There were stories told and jokes made the last day she was lucid, but mostly we sat quietly together and fed her ice chips when she asked for them. She requested “hot coffee” but couldn’t hold the cup, “fresh fruit” but wasn’t able to chew, and more ice “with lemon this time.” Dottie always knew what she wanted. She would ask for the time intermittently, and at one point she opened her eyes and said, “I didn’t know this would take so long,” as if apologizing for putting us out with her dying process. She was as busily focused on dying as she was on any of the things she had enjoyed while living.
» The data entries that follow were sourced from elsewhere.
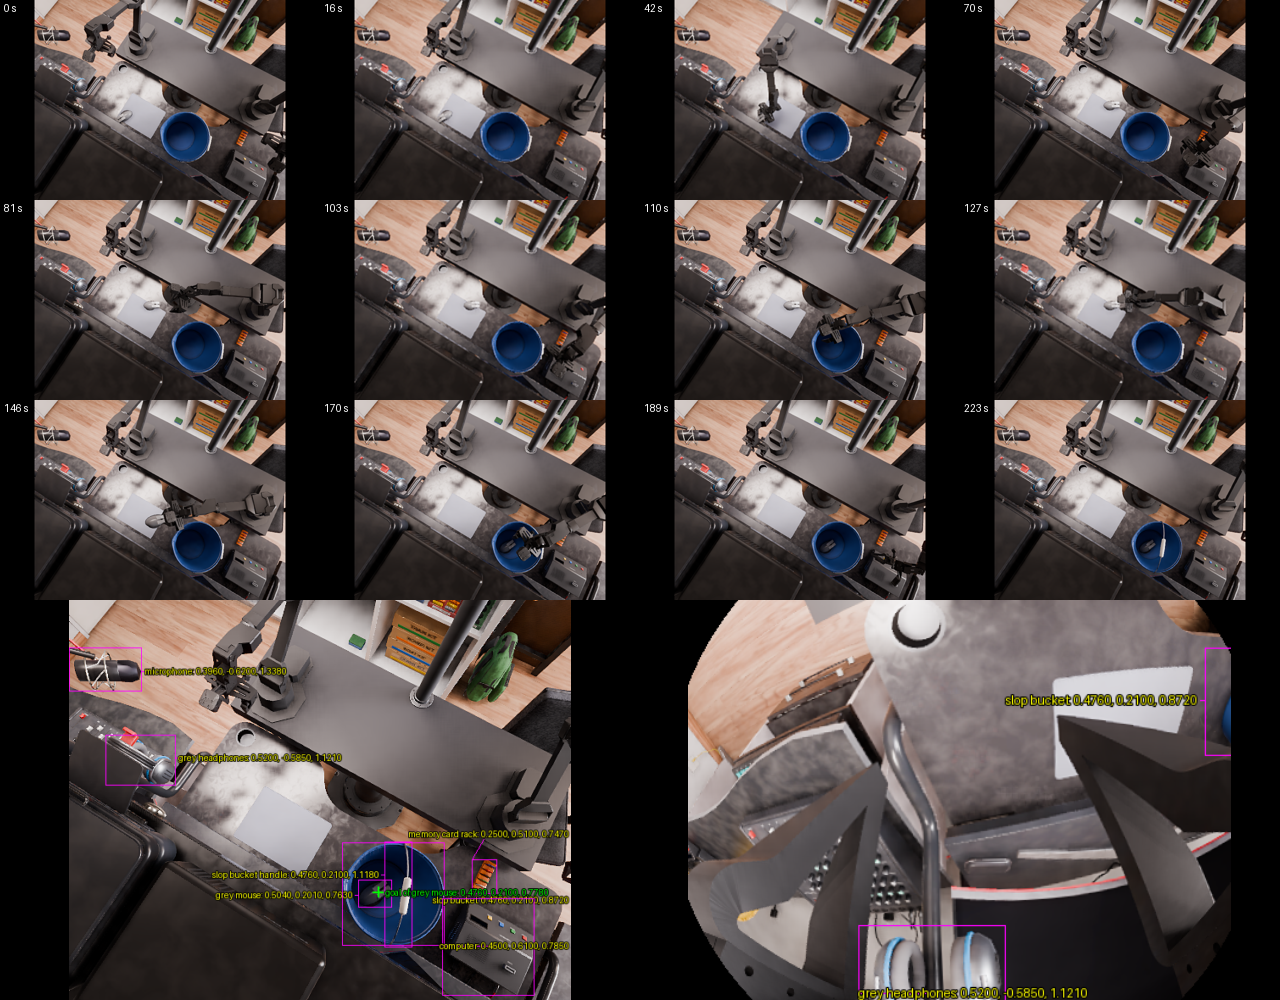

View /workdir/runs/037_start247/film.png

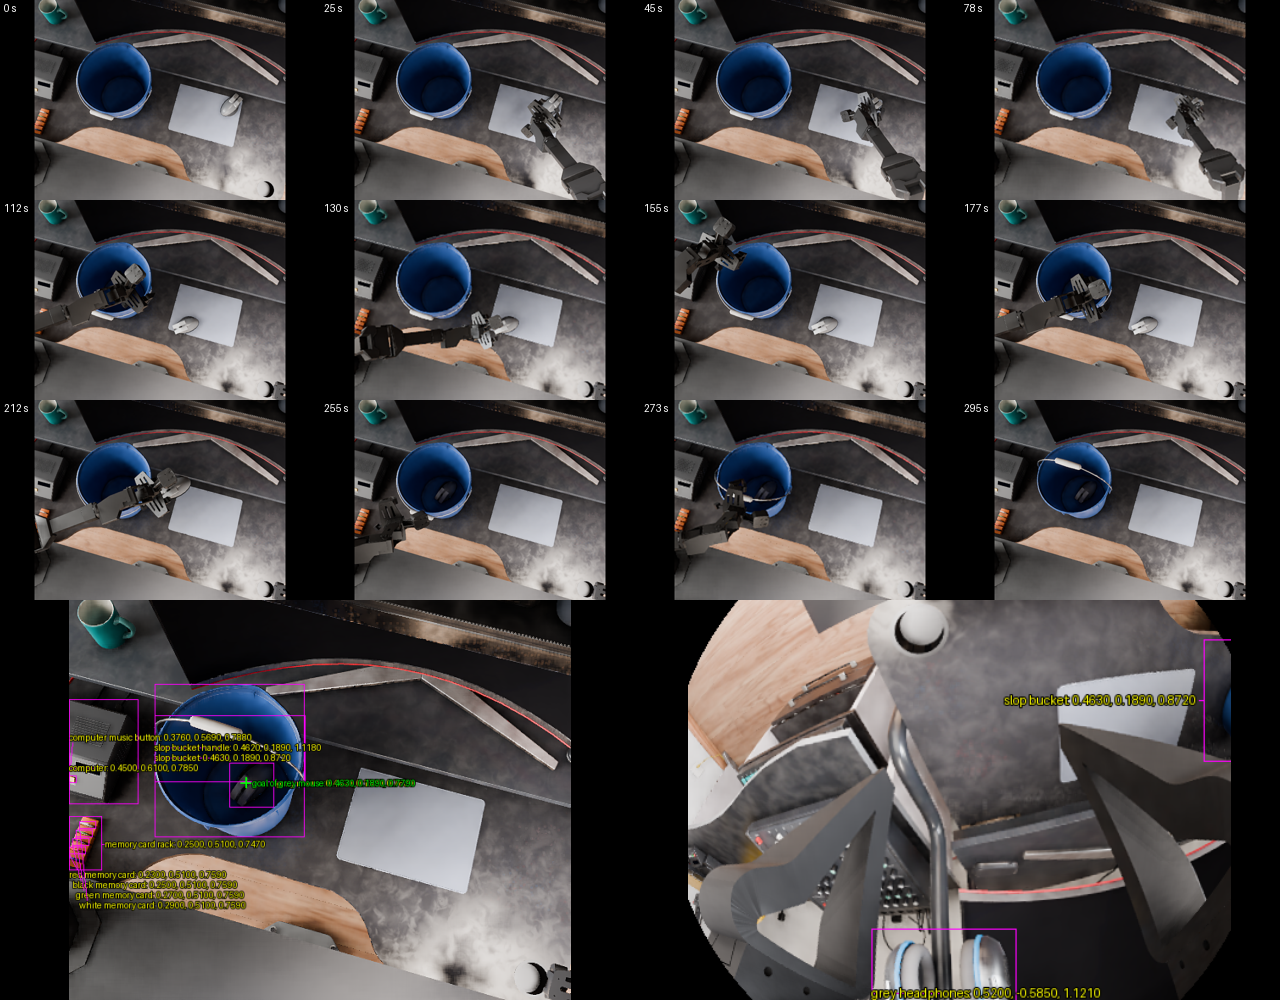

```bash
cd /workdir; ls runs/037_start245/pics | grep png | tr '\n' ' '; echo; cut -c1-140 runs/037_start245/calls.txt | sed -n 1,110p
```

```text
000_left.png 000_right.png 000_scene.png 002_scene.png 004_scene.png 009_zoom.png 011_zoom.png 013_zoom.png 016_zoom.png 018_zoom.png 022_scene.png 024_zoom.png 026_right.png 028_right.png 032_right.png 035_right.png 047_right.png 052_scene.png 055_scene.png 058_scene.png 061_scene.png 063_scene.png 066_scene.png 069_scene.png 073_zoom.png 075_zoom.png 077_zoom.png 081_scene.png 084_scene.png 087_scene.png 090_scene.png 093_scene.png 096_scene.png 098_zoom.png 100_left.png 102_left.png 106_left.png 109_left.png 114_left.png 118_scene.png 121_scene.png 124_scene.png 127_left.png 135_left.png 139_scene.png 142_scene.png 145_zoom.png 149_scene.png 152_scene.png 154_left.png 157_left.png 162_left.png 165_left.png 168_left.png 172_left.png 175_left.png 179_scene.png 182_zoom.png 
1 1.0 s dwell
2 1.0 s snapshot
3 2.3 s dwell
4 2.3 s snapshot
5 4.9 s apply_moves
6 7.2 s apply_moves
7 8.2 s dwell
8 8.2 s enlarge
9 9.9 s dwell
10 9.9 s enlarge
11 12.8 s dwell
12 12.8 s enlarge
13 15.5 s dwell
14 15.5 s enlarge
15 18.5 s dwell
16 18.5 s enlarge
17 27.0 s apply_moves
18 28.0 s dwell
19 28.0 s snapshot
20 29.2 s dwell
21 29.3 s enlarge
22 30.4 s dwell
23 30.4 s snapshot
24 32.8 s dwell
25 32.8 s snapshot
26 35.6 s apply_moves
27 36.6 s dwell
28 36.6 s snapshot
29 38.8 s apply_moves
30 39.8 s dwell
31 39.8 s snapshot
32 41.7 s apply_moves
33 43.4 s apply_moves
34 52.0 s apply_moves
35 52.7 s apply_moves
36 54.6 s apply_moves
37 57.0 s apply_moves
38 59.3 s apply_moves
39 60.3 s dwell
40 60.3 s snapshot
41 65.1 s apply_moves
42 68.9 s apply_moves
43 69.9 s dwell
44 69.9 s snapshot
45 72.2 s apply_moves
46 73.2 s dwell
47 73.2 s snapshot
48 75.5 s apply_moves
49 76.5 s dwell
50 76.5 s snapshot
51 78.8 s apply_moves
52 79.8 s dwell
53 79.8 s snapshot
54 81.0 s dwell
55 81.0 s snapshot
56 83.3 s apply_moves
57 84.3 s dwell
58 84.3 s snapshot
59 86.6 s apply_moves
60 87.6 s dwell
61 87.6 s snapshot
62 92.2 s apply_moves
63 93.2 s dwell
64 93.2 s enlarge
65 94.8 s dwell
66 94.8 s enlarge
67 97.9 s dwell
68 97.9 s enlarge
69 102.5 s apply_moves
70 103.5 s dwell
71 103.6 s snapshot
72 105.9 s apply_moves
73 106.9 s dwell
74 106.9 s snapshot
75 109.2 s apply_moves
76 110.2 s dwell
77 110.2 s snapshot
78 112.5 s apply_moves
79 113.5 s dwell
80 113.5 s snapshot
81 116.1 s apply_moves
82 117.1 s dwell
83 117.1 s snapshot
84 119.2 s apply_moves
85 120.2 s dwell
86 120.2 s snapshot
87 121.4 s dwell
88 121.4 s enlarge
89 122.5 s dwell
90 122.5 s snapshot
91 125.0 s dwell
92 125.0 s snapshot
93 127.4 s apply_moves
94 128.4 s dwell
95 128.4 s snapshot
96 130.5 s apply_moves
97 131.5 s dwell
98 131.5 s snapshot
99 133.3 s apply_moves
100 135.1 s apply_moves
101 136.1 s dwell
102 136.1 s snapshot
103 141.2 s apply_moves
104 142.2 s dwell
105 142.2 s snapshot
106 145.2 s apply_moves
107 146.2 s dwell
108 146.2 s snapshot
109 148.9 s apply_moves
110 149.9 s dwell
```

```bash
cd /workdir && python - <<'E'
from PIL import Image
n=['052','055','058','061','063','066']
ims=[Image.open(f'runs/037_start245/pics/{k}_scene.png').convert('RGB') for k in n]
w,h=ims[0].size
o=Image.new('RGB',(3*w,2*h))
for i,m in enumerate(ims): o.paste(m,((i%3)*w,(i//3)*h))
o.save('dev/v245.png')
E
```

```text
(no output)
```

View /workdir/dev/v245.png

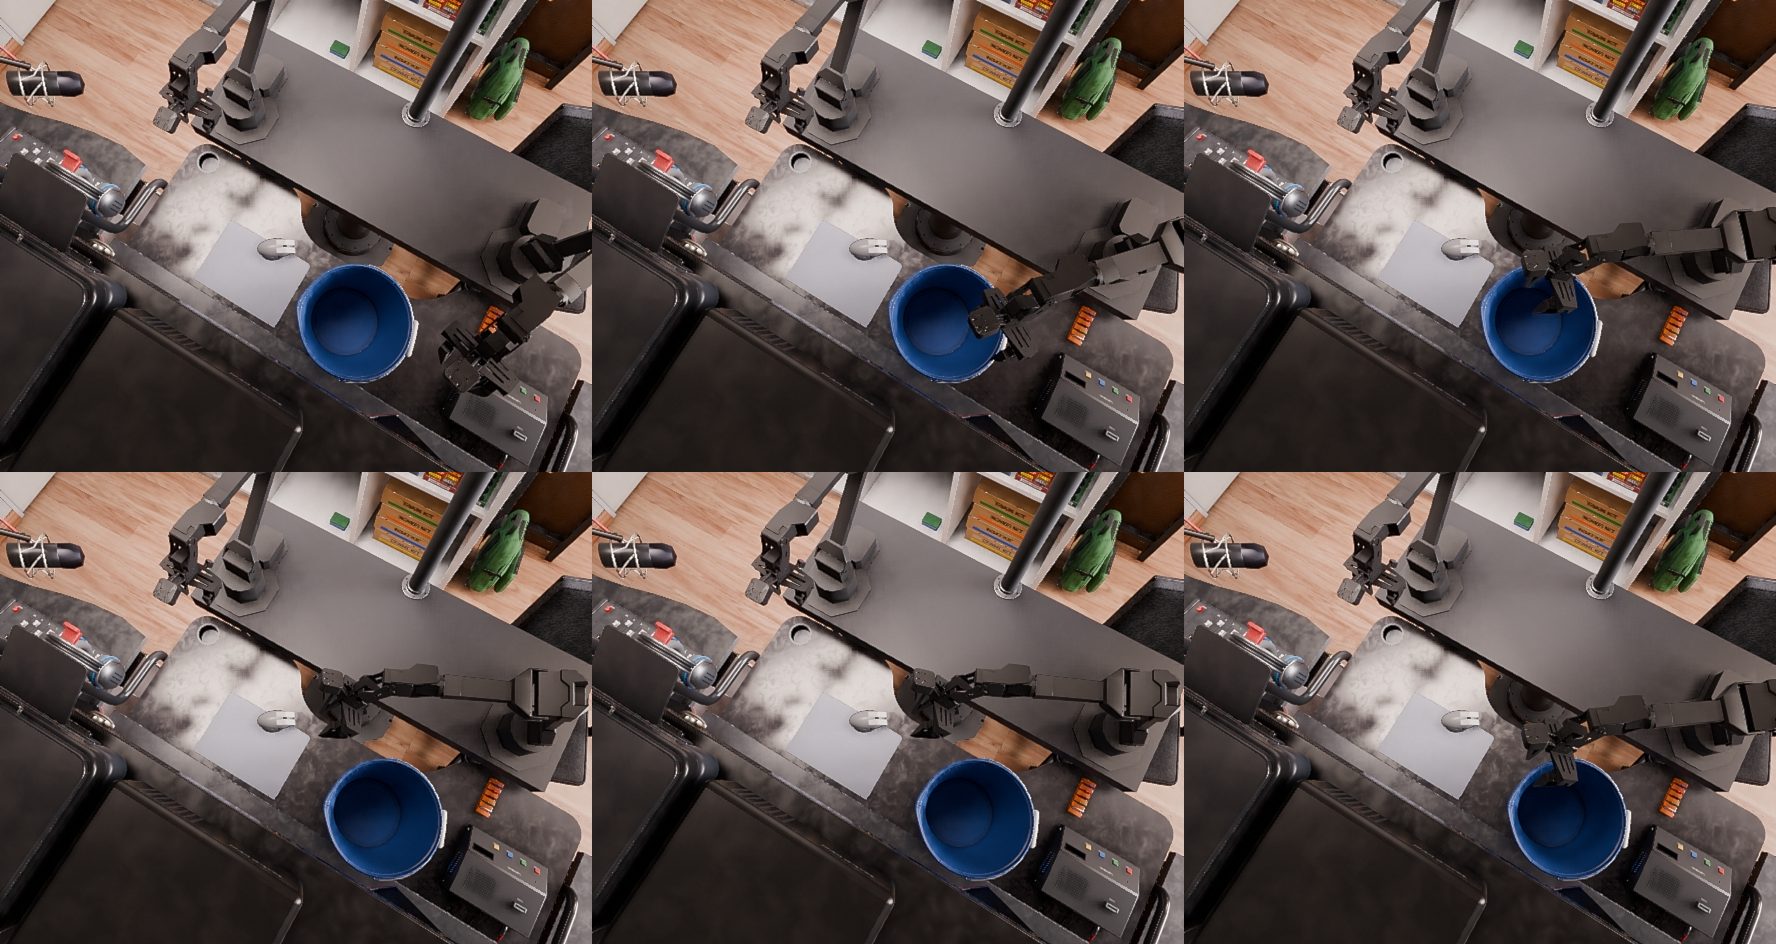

On the day she passed away, we sat quietly in her room. Death was clearly approaching. Her skin was cool to the touch and mottled, her nail beds turning blue. Her face was yellowish with a luminescent quality. Her Foley catheter no longer produced urine. Her breathing was irregular, her mouth open. Her eyes were closed, but we spoke to her and to each other as though she could hear us. Dottie died gracefully, peacefully, and with her family around her. My uncle, also a physician, placed the stethoscope on her chest and shook his head. We kissed her forehead and said our good-byes, amidst hugs and tears and even laughter about how perfectly she had died; she couldn’t have planned it any better.

What a valuable lesson for my grandmother to remind me of, her final lesson to me, that death can be peaceful and pain-free even if it can never be completely in our control. We all might not be planners to the extent that Dottie was. However, if it were a shared responsibility to talk about our end-of-life wishes—whether we are 30 or 90 years old—there would be fewer “bad” deaths and more “good” ones.